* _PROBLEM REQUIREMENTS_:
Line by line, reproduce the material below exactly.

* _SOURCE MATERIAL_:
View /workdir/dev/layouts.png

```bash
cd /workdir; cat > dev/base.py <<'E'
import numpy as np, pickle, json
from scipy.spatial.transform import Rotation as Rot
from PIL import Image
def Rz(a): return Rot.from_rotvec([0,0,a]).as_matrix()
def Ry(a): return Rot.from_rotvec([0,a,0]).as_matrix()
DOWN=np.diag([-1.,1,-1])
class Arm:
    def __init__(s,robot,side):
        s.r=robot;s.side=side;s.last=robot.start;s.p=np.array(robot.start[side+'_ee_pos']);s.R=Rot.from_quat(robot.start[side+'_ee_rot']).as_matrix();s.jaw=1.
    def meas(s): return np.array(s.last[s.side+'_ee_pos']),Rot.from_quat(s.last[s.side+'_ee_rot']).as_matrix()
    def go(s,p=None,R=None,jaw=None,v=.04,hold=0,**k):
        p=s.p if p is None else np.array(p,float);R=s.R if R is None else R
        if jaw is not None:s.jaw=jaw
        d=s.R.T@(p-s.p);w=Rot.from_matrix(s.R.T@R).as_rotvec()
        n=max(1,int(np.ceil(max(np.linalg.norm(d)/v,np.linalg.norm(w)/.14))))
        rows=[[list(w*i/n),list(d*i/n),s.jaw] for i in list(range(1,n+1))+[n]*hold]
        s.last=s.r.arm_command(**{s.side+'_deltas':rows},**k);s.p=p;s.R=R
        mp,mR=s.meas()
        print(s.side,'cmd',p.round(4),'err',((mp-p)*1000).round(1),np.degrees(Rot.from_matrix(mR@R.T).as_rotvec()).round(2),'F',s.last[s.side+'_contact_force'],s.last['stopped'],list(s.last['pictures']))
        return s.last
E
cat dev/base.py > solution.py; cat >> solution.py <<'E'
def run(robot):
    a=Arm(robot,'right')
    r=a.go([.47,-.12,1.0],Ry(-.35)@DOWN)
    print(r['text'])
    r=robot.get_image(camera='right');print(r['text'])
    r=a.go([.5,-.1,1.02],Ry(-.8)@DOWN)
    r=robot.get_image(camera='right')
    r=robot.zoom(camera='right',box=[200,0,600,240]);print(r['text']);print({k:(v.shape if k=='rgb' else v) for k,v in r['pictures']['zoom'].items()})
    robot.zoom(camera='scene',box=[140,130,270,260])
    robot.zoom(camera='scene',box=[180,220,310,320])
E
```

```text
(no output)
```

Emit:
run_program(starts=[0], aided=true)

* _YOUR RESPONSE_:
View /workdir/dev/layouts.png

```bash
cd /workdir; cat > dev/base.py <<'E'
import numpy as np, pickle, json
from scipy.spatial.transform import Rotation as Rot
from PIL import Image
def Rz(a): return Rot.from_rotvec([0,0,a]).as_matrix()
def Ry(a): return Rot.from_rotvec([0,a,0]).as_matrix()
DOWN=np.diag([-1.,1,-1])
class Arm:
    def __init__(s,robot,side):
        s.r=robot;s.side=side;s.last=robot.start;s.p=np.array(robot.start[side+'_ee_pos']);s.R=Rot.from_quat(robot.start[side+'_ee_rot']).as_matrix();s.jaw=1.
    def meas(s): return np.array(s.last[s.side+'_ee_pos']),Rot.from_quat(s.last[s.side+'_ee_rot']).as_matrix()
    def go(s,p=None,R=None,jaw=None,v=.04,hold=0,**k):
        p=s.p if p is None else np.array(p,float);R=s.R if R is None else R
        if jaw is not None:s.jaw=jaw
        d=s.R.T@(p-s.p);w=Rot.from_matrix(s.R.T@R).as_rotvec()
        n=max(1,int(np.ceil(max(np.linalg.norm(d)/v,np.linalg.norm(w)/.14))))
        rows=[[list(w*i/n),list(d*i/n),s.jaw] for i in list(range(1,n+1))+[n]*hold]
        s.last=s.r.arm_command(**{s.side+'_deltas':rows},**k);s.p=p;s.R=R
        mp,mR=s.meas()
        print(s.side,'cmd',p.round(4),'err',((mp-p)*1000).round(1),np.degrees(Rot.from_matrix(mR@R.T).as_rotvec()).round(2),'F',s.last[s.side+'_contact_force'],s.last['stopped'],list(s.last['pictures']))
        return s.last
E
cat dev/base.py > solution.py; cat >> solution.py <<'E'
def run(robot):
    a=Arm(robot,'right')
    r=a.go([.47,-.12,1.0],Ry(-.35)@DOWN)
    print(r['text'])
    r=robot.get_image(camera='right');print(r['text'])
    r=a.go([.5,-.1,1.02],Ry(-.8)@DOWN)
    r=robot.get_image(camera='right')
    r=robot.zoom(camera='right',box=[200,0,600,240]);print(r['text']);print({k:(v.shape if k=='rgb' else v) for k,v in r['pictures']['zoom'].items()})
    robot.zoom(camera='scene',box=[140,130,270,260])
    robot.zoom(camera='scene',box=[180,220,310,320])
E
```

```text
(no output)
```

Emit:
run_program(starts=[0], aided=true)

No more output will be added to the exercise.